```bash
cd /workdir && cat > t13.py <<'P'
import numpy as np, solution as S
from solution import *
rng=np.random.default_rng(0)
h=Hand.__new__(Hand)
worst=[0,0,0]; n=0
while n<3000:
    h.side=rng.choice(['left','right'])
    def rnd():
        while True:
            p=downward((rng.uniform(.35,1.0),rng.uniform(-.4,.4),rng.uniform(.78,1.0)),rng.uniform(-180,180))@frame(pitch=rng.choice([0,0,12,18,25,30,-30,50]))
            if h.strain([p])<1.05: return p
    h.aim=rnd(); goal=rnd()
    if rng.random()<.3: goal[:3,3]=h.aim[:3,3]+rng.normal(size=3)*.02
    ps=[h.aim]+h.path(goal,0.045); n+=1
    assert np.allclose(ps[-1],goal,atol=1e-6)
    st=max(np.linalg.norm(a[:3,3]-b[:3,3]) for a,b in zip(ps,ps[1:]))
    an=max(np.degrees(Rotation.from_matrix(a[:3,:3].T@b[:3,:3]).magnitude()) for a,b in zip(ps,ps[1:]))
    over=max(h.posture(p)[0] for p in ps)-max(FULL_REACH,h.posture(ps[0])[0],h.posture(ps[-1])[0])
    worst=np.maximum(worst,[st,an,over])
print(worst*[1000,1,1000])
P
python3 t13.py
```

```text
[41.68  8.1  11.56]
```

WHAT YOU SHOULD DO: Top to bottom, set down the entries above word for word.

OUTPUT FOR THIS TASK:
```bash
cd /workdir && cat > t13.py <<'P'
import numpy as np, solution as S
from solution import *
rng=np.random.default_rng(0)
h=Hand.__new__(Hand)
worst=[0,0,0]; n=0
while n<3000:
    h.side=rng.choice(['left','right'])
    def rnd():
        while True:
            p=downward((rng.uniform(.35,1.0),rng.uniform(-.4,.4),rng.uniform(.78,1.0)),rng.uniform(-180,180))@frame(pitch=rng.choice([0,0,12,18,25,30,-30,50]))
            if h.strain([p])<1.05: return p
    h.aim=rnd(); goal=rnd()
    if rng.random()<.3: goal[:3,3]=h.aim[:3,3]+rng.normal(size=3)*.02
    ps=[h.aim]+h.path(goal,0.045); n+=1
    assert np.allclose(ps[-1],goal,atol=1e-6)
    st=max(np.linalg.norm(a[:3,3]-b[:3,3]) for a,b in zip(ps,ps[1:]))
    an=max(np.degrees(Rotation.from_matrix(a[:3,:3].T@b[:3,:3]).magnitude()) for a,b in zip(ps,ps[1:]))
    over=max(h.posture(p)[0] for p in ps)-max(FULL_REACH,h.posture(ps[0])[0],h.posture(ps[-1])[0])
    worst=np.maximum(worst,[st,an,over])
print(worst*[1000,1,1000])
P
python3 t13.py
```

```text
[41.68  8.1  11.56]
```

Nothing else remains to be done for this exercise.